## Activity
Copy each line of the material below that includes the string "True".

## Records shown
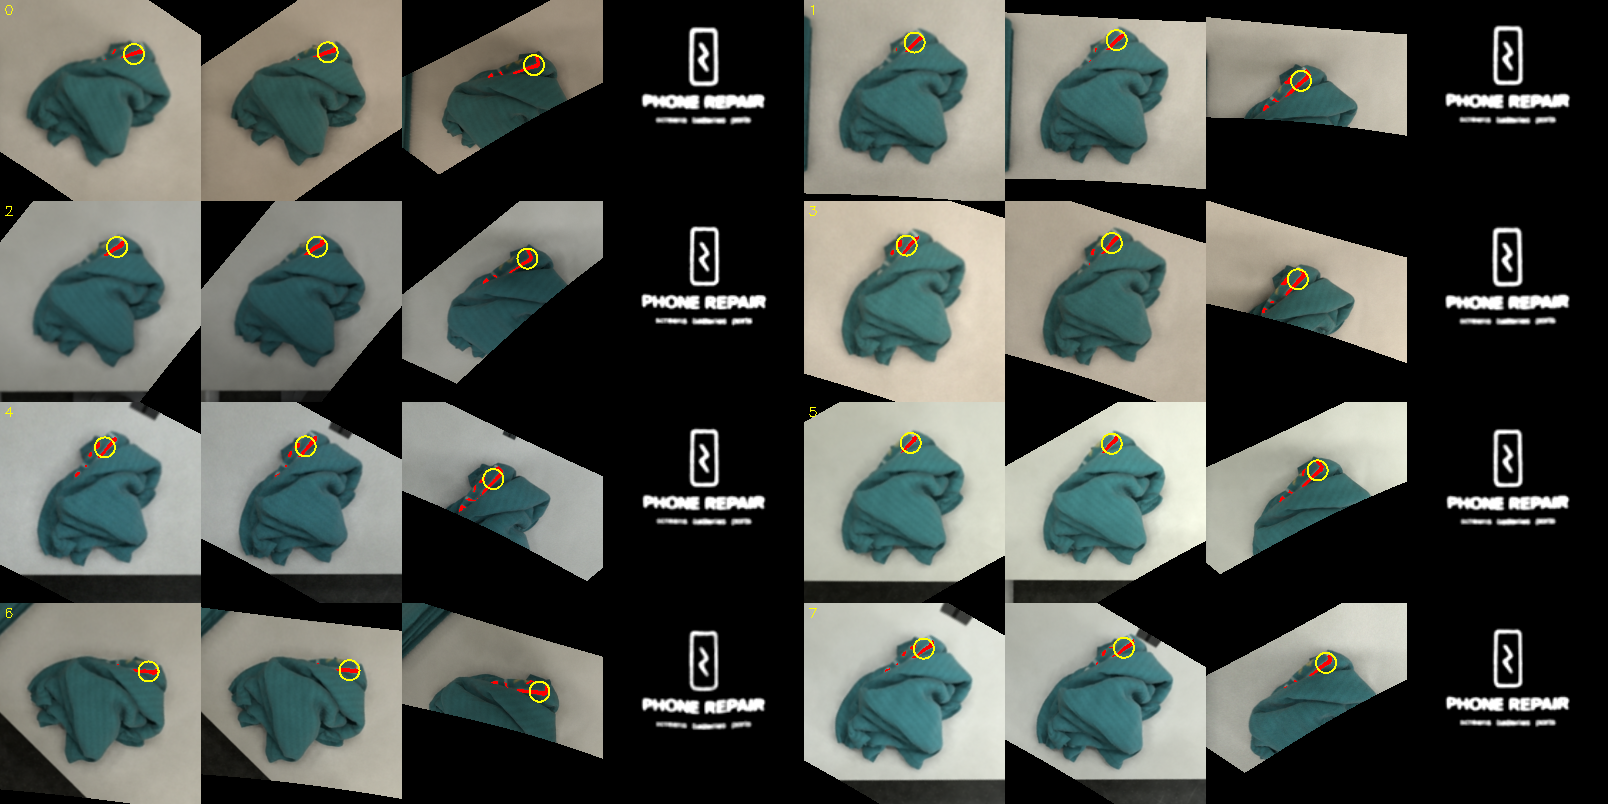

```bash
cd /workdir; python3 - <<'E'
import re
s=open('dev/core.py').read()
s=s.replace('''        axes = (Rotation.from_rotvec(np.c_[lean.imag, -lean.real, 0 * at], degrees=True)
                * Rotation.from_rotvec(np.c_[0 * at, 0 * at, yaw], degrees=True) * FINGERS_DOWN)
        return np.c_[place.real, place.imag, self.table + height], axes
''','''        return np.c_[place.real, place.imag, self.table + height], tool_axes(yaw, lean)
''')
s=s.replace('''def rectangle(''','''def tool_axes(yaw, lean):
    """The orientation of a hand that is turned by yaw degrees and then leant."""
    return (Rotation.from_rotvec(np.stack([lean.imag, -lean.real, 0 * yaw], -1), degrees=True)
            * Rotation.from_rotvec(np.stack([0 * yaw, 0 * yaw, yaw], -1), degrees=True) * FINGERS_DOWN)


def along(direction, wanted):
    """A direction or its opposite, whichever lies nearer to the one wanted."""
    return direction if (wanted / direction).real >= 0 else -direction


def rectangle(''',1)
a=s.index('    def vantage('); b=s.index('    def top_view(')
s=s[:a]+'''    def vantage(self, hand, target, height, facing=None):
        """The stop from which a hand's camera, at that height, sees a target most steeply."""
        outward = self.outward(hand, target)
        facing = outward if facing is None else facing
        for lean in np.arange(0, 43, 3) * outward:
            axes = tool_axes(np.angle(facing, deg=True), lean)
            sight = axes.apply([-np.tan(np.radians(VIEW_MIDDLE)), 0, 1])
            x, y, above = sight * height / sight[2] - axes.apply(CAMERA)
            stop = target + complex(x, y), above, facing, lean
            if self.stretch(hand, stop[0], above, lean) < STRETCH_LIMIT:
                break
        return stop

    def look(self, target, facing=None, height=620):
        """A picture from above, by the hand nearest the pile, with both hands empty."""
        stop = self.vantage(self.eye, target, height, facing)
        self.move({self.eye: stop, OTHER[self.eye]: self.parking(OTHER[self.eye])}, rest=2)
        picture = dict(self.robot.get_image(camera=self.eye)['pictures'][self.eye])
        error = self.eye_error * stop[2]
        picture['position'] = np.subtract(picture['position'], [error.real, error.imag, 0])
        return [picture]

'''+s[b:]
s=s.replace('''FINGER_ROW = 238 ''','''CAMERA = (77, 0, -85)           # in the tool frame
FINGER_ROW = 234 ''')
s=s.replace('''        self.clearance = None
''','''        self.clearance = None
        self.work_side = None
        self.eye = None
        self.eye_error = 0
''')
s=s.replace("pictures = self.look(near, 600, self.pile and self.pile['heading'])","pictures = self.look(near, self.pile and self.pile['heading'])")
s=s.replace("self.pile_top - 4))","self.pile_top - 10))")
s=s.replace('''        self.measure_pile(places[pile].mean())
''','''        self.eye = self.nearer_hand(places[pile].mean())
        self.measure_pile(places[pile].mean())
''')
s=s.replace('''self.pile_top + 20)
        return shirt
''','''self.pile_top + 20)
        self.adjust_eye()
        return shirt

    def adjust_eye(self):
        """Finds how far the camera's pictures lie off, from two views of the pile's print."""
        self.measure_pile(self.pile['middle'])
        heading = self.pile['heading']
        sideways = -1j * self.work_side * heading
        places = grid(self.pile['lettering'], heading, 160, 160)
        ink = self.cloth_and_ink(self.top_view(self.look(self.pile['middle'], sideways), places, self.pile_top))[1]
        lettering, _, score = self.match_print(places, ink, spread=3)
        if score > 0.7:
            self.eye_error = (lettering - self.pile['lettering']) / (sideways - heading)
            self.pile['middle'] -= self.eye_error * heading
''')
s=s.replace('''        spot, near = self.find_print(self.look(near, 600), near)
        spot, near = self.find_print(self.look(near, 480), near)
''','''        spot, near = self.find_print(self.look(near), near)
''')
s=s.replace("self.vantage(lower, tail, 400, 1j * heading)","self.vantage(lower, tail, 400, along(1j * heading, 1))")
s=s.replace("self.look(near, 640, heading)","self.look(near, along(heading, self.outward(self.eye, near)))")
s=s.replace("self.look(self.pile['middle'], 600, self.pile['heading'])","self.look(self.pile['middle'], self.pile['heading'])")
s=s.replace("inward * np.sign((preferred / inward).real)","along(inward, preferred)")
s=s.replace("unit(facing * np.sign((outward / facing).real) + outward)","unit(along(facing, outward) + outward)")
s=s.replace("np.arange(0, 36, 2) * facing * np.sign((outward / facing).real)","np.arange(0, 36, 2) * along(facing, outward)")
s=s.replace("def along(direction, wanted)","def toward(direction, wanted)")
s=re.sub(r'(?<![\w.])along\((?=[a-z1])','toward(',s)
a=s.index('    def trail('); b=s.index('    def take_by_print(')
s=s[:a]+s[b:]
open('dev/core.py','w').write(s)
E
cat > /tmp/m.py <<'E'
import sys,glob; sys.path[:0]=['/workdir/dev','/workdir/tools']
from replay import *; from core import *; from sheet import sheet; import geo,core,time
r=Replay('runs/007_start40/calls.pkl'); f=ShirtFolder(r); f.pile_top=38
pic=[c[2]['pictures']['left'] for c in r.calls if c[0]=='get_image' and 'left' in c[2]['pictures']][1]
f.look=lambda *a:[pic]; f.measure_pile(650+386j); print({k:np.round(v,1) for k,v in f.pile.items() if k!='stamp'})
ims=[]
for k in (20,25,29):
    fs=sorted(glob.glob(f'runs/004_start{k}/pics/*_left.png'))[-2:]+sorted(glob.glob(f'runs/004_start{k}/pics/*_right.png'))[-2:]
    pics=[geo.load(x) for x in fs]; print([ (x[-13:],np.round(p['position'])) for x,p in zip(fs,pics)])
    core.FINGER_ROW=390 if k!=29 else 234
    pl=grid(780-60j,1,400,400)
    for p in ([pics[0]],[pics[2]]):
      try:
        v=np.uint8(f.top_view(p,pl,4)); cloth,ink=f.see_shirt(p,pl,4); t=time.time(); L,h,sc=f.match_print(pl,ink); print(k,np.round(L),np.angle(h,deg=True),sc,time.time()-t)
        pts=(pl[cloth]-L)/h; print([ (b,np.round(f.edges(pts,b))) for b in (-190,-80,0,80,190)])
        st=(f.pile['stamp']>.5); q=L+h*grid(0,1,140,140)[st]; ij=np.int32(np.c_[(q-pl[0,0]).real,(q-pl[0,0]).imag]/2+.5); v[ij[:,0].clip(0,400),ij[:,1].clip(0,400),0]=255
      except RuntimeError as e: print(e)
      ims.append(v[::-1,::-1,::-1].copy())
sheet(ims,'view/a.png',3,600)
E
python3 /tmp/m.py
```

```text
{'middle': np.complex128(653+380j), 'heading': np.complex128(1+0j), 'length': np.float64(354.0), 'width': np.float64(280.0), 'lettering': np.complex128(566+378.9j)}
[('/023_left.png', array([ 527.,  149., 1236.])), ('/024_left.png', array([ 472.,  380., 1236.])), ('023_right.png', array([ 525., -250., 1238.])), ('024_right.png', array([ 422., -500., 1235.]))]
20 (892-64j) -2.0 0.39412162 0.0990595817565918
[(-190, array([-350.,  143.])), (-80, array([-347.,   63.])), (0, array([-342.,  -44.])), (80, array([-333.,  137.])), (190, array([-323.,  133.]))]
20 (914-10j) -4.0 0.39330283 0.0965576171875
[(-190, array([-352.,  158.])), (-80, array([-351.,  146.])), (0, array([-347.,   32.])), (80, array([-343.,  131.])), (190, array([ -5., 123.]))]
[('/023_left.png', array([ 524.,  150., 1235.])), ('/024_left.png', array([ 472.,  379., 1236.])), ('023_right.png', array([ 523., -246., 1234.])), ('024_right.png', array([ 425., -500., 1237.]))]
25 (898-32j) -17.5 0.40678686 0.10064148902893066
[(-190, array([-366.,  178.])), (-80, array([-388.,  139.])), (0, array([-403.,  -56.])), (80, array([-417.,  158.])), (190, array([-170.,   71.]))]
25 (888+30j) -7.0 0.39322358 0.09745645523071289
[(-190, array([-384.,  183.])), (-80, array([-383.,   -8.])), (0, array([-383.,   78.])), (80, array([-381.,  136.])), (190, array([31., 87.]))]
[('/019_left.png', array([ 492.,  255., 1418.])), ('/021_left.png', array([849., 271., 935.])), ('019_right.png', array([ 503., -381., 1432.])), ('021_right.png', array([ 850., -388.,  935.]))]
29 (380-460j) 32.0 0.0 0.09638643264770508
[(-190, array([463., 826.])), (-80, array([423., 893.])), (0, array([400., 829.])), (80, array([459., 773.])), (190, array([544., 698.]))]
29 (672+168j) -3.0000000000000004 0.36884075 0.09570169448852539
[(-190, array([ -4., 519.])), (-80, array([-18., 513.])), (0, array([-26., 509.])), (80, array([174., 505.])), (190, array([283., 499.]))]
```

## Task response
s=s.replace('''        axes = (Rotation.from_rotvec(np.c_[lean.imag, -lean.real, 0 * at], degrees=True)
                * Rotation.from_rotvec(np.c_[0 * at, 0 * at, yaw], degrees=True) * FINGERS_DOWN)
    return (Rotation.from_rotvec(np.stack([lean.imag, -lean.real, 0 * yaw], -1), degrees=True)
            * Rotation.from_rotvec(np.stack([0 * yaw, 0 * yaw, yaw], -1), degrees=True) * FINGERS_DOWN)
            axes = tool_axes(np.angle(facing, deg=True), lean)
        v=np.uint8(f.top_view(p,pl,4)); cloth,ink=f.see_shirt(p,pl,4); t=time.time(); L,h,sc=f.match_print(pl,ink); print(k,np.round(L),np.angle(h,deg=True),sc,time.time()-t)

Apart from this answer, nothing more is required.